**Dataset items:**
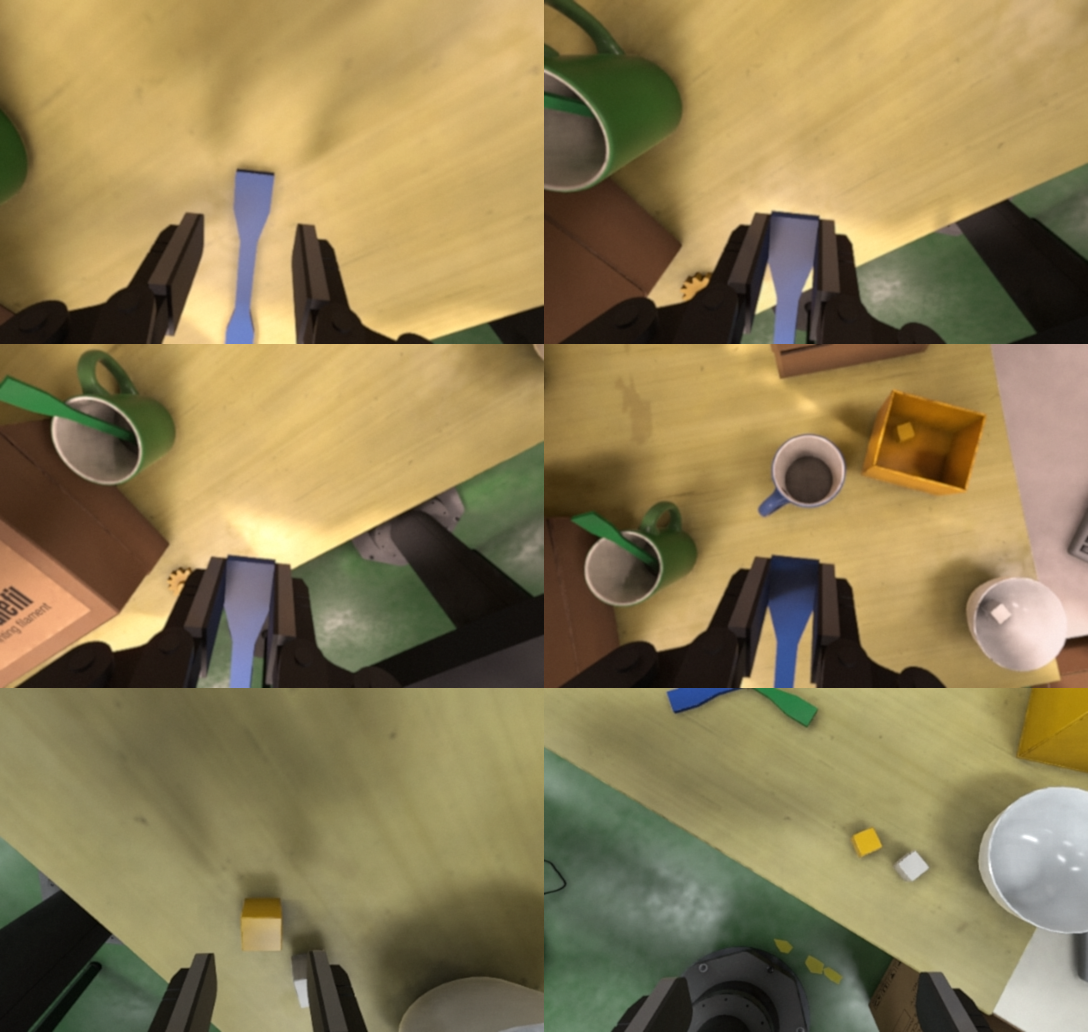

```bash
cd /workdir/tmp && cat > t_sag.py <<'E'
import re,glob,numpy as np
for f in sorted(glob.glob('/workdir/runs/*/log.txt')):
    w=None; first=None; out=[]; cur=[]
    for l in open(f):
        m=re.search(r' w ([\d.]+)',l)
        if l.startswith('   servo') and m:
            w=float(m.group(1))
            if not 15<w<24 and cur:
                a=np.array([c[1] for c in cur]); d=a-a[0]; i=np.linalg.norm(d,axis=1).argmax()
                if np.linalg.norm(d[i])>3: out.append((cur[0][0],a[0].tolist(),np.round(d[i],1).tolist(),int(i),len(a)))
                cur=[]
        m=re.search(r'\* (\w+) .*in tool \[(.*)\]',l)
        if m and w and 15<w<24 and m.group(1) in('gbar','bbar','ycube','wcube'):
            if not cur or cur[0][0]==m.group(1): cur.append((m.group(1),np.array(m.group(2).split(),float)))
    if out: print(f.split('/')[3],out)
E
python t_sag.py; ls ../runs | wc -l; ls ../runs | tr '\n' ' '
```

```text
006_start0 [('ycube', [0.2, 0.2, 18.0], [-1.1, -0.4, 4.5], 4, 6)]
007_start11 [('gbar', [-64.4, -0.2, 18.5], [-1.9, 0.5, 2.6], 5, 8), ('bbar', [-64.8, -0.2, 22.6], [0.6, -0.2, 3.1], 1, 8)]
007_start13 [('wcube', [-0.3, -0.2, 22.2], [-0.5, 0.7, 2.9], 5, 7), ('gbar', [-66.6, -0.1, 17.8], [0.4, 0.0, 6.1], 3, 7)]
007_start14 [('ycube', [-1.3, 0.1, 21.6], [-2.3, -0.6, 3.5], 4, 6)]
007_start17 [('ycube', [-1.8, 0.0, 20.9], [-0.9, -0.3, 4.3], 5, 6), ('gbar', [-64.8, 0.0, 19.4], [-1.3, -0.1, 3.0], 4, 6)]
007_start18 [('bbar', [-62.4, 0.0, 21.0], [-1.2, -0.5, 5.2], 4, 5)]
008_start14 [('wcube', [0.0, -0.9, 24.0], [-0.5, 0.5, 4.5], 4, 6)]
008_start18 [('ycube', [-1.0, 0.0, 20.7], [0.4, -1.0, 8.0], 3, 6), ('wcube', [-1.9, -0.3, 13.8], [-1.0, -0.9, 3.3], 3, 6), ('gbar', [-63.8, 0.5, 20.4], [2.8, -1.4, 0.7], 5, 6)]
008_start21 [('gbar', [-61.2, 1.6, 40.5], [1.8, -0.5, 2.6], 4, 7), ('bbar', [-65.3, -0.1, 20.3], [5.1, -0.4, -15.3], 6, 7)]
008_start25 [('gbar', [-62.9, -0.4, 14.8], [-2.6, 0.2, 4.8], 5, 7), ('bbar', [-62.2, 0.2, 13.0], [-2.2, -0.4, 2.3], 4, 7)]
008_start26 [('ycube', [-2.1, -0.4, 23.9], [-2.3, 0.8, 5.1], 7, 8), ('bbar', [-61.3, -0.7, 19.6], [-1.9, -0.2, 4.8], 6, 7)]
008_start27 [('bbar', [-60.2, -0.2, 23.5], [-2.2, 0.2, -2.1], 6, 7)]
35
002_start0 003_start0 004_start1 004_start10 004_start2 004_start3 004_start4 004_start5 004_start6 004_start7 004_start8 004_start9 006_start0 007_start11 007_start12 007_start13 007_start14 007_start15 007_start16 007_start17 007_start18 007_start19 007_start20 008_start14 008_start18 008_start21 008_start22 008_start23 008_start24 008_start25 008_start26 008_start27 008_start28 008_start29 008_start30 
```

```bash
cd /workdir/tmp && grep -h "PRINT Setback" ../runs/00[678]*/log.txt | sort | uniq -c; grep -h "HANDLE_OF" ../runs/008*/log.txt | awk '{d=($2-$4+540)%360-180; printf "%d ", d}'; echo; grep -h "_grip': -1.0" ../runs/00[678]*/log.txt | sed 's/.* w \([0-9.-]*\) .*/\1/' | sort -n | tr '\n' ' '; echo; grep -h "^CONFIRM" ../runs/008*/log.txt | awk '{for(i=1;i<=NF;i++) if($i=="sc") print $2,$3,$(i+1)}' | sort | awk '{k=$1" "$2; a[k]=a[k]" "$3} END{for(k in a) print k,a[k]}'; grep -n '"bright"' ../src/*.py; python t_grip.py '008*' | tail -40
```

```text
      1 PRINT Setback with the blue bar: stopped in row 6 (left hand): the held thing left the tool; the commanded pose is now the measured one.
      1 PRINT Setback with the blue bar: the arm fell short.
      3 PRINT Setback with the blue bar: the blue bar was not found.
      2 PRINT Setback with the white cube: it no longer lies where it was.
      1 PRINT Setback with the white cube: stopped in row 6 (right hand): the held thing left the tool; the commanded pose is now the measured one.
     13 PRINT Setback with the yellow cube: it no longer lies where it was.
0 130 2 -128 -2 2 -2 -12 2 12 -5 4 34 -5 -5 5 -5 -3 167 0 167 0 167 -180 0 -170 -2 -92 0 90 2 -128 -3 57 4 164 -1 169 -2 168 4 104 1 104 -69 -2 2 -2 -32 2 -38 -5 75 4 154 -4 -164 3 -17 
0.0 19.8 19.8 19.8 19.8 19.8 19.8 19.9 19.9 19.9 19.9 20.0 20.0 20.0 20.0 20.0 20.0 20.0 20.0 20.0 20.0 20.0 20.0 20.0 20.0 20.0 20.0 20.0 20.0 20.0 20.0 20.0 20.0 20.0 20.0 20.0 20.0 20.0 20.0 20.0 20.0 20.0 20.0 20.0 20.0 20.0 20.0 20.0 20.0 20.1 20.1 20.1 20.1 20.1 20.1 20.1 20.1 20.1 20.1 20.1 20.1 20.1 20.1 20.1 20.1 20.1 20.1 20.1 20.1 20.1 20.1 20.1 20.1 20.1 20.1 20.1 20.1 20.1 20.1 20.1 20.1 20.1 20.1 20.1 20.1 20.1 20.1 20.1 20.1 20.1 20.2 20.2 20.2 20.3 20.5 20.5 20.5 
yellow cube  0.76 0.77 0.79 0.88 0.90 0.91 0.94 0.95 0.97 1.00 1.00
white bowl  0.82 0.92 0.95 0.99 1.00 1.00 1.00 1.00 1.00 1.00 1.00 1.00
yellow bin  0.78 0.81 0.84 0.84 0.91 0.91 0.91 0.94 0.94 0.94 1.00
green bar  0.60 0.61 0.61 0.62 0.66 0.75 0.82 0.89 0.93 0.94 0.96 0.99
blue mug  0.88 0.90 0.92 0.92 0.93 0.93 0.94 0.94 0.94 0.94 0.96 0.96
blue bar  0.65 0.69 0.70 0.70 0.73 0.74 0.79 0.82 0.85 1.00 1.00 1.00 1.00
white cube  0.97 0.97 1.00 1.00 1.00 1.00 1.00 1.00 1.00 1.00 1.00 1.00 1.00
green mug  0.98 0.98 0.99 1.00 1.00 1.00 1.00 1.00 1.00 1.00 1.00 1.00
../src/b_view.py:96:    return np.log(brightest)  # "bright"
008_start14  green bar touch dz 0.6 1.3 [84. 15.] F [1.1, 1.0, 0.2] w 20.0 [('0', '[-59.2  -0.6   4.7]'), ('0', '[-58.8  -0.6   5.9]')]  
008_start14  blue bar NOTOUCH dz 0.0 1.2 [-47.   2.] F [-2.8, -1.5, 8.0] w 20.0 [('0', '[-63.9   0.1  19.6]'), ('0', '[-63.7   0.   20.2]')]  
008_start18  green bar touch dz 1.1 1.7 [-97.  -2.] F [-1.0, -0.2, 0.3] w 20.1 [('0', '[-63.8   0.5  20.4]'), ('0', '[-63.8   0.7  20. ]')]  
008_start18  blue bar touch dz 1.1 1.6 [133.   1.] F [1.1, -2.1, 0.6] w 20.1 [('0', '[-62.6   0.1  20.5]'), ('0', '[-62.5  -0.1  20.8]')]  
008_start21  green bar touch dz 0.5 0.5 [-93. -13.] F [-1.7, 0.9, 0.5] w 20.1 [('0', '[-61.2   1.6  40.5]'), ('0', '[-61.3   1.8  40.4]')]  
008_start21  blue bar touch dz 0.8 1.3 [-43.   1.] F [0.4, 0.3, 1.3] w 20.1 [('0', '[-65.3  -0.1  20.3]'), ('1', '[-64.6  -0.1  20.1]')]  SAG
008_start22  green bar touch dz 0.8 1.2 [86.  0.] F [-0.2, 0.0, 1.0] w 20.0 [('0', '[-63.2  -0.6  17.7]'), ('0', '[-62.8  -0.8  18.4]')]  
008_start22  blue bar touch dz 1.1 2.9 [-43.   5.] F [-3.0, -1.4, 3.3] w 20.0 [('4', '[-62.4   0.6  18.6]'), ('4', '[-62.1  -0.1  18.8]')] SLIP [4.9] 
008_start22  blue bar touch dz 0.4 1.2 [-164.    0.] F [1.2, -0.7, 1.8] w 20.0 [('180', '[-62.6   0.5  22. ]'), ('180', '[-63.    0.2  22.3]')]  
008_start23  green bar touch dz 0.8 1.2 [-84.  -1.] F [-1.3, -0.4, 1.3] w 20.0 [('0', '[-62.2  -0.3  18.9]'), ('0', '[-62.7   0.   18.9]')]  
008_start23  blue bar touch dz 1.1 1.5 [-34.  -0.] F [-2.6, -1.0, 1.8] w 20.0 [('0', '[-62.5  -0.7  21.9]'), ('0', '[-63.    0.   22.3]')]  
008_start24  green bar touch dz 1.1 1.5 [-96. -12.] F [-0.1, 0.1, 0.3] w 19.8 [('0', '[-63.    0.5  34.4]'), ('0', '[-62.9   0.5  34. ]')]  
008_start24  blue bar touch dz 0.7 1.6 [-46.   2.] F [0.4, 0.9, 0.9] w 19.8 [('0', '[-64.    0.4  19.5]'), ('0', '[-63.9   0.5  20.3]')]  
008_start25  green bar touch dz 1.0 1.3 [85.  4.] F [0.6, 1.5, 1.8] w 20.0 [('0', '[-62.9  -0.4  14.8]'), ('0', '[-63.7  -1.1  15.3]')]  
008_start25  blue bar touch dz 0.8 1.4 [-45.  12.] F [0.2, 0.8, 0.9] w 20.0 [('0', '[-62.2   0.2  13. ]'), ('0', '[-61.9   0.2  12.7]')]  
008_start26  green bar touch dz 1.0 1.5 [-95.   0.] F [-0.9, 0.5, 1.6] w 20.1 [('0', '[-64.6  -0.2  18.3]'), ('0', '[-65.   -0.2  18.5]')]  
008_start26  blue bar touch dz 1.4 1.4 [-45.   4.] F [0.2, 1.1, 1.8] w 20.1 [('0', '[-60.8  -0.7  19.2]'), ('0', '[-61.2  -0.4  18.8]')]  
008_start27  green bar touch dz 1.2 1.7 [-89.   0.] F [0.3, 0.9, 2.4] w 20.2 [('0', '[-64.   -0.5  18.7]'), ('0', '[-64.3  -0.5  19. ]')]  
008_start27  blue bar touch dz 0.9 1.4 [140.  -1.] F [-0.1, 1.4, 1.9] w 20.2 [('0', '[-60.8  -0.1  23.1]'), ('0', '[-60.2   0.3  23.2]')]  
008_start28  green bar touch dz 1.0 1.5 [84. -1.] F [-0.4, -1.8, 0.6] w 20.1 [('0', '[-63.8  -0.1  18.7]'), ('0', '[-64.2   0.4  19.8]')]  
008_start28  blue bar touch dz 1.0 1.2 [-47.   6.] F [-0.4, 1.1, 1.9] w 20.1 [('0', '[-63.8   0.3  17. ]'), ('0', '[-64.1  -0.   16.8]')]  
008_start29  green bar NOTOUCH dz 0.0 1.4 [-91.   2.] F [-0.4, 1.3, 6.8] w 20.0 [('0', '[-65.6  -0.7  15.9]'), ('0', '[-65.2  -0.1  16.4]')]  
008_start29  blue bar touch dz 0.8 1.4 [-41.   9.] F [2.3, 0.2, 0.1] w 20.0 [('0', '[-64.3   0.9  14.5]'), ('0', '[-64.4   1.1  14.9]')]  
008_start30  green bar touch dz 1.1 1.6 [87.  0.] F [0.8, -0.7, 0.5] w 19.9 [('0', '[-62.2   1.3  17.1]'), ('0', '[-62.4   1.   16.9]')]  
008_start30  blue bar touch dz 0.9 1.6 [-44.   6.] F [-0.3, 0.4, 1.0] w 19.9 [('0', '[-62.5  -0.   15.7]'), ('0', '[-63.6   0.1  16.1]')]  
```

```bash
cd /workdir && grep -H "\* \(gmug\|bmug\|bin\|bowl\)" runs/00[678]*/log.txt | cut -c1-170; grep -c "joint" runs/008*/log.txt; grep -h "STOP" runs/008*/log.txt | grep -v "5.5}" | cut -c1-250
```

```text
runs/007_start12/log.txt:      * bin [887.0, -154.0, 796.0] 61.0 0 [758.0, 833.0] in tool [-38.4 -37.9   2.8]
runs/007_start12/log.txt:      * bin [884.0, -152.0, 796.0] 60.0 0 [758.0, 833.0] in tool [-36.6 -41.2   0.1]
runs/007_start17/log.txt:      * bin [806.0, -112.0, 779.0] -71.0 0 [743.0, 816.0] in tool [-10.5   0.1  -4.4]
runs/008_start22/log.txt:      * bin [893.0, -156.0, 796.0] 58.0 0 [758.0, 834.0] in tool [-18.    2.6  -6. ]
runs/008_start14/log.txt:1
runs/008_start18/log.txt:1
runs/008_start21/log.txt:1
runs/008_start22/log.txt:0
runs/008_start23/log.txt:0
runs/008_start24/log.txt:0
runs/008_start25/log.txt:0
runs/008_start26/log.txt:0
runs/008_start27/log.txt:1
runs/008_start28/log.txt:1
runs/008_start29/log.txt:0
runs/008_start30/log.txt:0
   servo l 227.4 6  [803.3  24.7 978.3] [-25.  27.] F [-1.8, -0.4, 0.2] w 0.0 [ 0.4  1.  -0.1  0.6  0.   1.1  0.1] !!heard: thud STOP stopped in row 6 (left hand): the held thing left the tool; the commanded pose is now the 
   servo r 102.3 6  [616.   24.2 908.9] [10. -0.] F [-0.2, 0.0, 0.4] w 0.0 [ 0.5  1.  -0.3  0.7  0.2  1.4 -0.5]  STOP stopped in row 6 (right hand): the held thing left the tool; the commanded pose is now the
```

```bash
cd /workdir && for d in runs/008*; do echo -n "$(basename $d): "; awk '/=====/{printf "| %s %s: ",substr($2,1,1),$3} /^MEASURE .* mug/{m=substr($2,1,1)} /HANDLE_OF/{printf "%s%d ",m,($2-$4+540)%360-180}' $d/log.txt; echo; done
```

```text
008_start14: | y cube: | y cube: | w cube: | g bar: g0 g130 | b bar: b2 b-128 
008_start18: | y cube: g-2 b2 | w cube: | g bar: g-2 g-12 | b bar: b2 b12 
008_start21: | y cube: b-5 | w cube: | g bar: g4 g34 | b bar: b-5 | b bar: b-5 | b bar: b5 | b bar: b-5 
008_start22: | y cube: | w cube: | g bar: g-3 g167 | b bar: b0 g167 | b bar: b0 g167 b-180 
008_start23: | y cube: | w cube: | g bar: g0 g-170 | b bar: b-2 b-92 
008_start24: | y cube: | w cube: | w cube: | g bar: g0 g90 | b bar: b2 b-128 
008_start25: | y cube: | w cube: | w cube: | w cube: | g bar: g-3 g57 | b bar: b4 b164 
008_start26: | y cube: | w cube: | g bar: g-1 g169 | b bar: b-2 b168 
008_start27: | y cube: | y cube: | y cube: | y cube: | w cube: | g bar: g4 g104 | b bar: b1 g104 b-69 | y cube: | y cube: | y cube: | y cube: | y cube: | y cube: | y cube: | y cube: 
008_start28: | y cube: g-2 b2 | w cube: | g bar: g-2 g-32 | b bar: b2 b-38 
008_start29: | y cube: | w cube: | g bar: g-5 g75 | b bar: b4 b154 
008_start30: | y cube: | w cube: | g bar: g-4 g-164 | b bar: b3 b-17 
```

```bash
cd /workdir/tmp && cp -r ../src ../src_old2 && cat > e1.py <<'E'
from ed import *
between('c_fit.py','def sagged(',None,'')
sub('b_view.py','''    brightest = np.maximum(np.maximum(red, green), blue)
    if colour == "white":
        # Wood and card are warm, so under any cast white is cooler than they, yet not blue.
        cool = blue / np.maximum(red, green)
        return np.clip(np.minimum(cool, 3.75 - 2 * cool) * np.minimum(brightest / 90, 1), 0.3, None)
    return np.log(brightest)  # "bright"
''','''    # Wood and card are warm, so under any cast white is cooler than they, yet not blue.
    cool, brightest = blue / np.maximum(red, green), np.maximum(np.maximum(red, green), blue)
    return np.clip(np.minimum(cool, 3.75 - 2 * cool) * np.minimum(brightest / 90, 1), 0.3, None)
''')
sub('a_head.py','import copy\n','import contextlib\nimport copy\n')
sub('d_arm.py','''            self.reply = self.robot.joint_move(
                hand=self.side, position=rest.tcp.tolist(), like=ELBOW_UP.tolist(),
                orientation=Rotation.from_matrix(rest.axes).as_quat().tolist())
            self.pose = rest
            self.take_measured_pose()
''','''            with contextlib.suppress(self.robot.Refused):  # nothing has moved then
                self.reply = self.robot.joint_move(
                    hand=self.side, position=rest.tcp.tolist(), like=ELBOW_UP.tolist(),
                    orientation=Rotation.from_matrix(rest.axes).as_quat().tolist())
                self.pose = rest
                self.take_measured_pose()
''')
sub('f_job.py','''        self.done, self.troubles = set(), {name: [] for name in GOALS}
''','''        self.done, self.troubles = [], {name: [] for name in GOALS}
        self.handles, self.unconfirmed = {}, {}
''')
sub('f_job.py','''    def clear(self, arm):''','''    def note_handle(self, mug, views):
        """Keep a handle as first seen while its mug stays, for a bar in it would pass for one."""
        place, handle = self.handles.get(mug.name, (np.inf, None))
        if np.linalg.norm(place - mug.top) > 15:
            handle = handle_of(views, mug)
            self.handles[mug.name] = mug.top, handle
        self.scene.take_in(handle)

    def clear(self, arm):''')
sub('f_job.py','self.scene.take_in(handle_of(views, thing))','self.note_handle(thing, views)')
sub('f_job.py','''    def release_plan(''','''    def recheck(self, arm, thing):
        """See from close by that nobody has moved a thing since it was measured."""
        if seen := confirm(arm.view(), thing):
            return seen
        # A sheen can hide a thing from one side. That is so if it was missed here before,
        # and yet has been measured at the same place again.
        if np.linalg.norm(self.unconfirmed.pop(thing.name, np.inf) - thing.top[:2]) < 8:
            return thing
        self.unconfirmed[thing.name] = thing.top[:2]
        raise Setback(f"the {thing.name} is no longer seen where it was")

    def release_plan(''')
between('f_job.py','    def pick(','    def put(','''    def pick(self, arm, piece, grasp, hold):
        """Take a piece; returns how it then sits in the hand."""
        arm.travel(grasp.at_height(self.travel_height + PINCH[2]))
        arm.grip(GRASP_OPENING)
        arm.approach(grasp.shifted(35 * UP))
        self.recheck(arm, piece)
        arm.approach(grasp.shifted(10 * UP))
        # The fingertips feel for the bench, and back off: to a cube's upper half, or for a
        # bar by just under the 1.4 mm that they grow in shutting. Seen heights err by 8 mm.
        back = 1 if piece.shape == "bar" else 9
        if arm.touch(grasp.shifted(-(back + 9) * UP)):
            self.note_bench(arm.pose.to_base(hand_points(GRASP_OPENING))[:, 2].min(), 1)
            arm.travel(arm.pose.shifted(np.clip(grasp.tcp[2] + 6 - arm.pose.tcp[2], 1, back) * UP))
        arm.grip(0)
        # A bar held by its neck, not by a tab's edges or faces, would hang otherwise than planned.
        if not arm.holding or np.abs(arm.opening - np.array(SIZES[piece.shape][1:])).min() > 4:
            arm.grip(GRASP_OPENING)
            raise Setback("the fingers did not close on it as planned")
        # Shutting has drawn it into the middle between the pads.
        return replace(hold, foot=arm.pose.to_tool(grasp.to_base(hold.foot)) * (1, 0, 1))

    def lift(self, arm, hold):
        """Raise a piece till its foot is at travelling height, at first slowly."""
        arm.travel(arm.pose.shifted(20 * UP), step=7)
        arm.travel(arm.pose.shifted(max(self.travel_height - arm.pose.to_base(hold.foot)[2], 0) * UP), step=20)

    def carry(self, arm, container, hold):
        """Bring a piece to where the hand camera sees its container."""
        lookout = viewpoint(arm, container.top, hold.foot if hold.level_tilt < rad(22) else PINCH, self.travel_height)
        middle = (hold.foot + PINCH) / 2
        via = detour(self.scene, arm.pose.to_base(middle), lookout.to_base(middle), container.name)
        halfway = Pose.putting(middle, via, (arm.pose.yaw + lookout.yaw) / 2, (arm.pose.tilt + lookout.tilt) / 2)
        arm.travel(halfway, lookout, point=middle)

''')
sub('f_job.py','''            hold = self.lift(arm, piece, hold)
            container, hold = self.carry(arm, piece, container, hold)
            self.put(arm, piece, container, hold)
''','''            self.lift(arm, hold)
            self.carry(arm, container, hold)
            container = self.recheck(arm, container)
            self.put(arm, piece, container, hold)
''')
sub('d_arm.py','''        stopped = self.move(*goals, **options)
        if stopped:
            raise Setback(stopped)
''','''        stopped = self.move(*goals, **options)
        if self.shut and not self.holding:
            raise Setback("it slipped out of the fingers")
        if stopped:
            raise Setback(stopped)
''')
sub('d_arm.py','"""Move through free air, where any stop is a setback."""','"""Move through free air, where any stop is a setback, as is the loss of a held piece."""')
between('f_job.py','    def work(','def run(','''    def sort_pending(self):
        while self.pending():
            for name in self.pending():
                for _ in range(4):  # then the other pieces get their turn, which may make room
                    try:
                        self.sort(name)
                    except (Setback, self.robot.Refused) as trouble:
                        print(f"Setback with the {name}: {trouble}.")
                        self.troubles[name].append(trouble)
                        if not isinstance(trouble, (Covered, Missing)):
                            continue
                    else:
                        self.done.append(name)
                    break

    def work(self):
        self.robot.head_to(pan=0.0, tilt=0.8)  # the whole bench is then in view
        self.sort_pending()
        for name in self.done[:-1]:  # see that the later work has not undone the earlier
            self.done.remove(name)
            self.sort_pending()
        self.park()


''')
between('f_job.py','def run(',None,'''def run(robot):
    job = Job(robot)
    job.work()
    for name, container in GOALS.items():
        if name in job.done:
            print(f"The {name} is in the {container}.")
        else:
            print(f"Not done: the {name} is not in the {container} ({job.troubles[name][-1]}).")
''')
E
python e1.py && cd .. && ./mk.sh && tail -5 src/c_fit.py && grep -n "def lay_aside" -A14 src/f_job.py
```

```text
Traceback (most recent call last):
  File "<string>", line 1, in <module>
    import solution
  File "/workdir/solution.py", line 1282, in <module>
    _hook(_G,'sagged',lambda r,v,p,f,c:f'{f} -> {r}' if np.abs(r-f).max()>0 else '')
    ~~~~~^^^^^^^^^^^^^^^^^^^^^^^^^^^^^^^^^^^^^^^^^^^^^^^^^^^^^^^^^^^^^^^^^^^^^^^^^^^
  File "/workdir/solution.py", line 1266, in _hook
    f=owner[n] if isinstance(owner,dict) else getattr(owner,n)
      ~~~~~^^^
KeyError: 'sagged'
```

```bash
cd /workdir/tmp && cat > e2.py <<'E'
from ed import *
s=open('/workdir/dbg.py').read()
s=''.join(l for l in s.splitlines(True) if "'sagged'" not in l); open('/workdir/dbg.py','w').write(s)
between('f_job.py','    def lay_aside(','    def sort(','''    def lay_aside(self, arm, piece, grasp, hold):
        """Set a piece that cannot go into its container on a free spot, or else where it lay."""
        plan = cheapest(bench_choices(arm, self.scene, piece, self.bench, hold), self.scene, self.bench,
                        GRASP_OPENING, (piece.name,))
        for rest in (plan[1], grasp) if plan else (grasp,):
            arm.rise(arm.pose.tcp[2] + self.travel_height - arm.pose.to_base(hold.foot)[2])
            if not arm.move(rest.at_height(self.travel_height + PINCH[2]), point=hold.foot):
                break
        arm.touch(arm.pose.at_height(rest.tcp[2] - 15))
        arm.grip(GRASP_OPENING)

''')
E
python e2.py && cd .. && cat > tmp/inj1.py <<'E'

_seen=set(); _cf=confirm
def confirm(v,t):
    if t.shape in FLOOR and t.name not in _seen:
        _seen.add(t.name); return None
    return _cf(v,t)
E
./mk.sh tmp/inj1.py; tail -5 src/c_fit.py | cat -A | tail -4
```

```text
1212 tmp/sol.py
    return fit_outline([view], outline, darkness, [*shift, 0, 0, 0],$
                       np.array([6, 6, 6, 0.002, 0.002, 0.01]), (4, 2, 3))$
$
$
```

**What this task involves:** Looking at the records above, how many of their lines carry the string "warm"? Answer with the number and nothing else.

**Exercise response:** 2